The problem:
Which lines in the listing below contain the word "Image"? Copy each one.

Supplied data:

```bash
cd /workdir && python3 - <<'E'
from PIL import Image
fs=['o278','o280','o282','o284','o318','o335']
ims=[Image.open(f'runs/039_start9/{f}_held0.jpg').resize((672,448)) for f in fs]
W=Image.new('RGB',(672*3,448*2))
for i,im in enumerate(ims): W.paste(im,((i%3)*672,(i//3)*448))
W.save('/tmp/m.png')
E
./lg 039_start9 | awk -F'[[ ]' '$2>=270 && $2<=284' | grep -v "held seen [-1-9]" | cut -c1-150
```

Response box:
from PIL import Image
ims=[Image.open(f'runs/039_start9/{f}_held0.jpg').resize((672,448)) for f in fs]
W=Image.new('RGB',(672*3,448*2))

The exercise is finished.